- Born: Owen Joseph Igoe 8 October 1923 Jersey City, New Jersey, U.S.
- Died: March 28, 2012 (aged 88) Emerson, New Jersey
- Genres: Jazz, swing, big band
- Occupation: Musician
- Instrument: Drums
- Years active: 1939–2012
- Formerly of: Benny Goodman, Woody Herman

= Sonny Igoe =

American jazz drummer (1923–2012)

Owen Joseph "Sonny" Igoe (October 8, 1923 – March 28, 2012) was an American jazz drummer and music educator who, toured with the orchestras of Tommy Reed (1913–2012), Les Elgart, Ina Ray Hutton, Benny Goodman, and Woody Herman from the mid-1940s to the mid-1950s.
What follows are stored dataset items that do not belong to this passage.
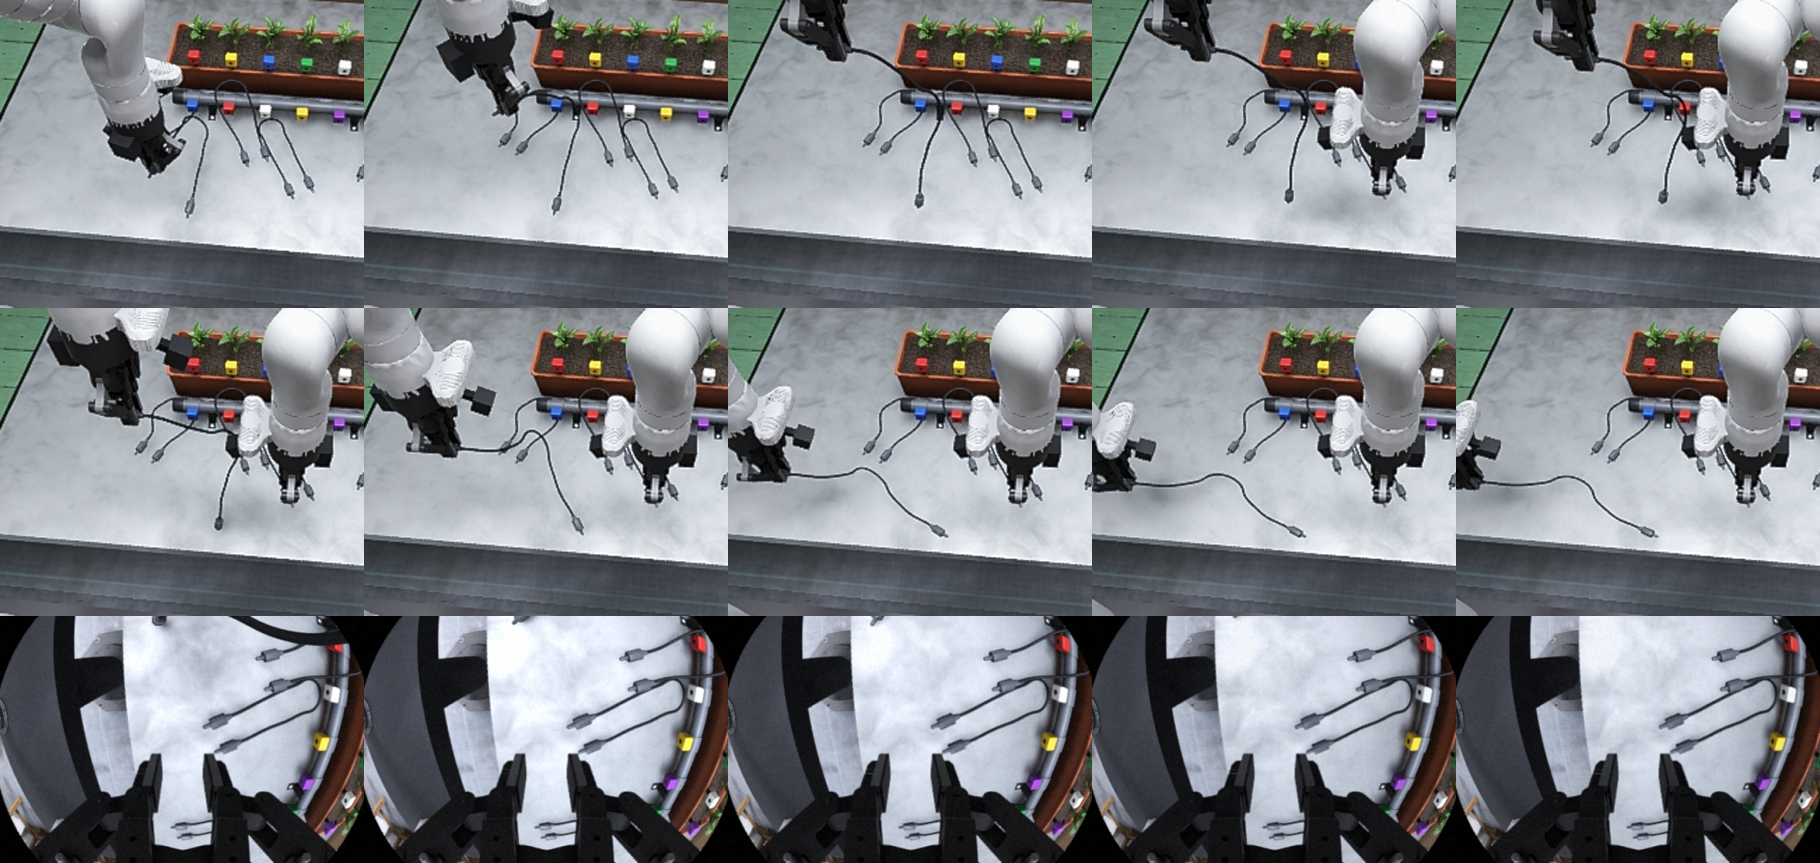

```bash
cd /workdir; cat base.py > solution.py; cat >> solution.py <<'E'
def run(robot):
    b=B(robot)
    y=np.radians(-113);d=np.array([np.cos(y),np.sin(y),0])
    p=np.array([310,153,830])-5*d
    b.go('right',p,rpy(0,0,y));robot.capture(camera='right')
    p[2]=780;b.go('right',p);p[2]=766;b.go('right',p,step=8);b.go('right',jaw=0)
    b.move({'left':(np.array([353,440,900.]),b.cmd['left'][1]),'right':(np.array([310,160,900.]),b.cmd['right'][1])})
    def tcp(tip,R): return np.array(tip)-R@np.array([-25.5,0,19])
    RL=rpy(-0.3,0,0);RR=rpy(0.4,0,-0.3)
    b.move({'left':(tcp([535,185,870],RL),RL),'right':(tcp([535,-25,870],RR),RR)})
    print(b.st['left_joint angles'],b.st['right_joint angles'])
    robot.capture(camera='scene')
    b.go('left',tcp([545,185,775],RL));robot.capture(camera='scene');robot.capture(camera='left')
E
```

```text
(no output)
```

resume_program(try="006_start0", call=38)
From the mid-1940s to 1988, he performed on over 79 recordings with bands and artists, including The Buddy Stewart (1922–1950) Quintet, Benny Goodman and His Orchestra, Woody Herman and His Orchestra, Frances Wayne with Neal Hefti and His Orchestra, Rita Moss with the George Williams Orchestra, Charlie Ventura, Tony Bennett, Billy Maxted and His Manhattan Jazz Band, The Chuck Wayne Quintet, The Don Elliott Quintet, Joe Wilder, Phil Napoleon and His Original Memphis Five, Sammy Spear (né Samuel Shapiro; 1909–1975), Pee Wee Erwin, Joe Williams, Marlene Ver Planck (born 1933), Savina (Savina J. Hartwell; 1926–1992), Dick Meldonian (né Richard Anthony Meldonian; born 1930), and Doctor Billy Dodd.

A longtime resident of Emerson, New Jersey, Igoe grew up in Ridgewood and was attending Ridgewood High School when he got his start after winning a Gene Krupa drumming contest.

In the 1960s, Igoe was a member of the NBC Television Orchestra and then the CBS Television Orchestra, where his credits included The Ed Sullivan Show and The Jackie Gleason Show.

Igoe's playing was initially influenced by Krupa, but he soon drew upon elements of Max Roach and others, which eventually developed into an exuberant and individual style.

Jazz drummer, leader of The Birdland Big Band, and music educator Tommy Igoe (Thomas Robert Igoe; born November 18, 1964) is his son.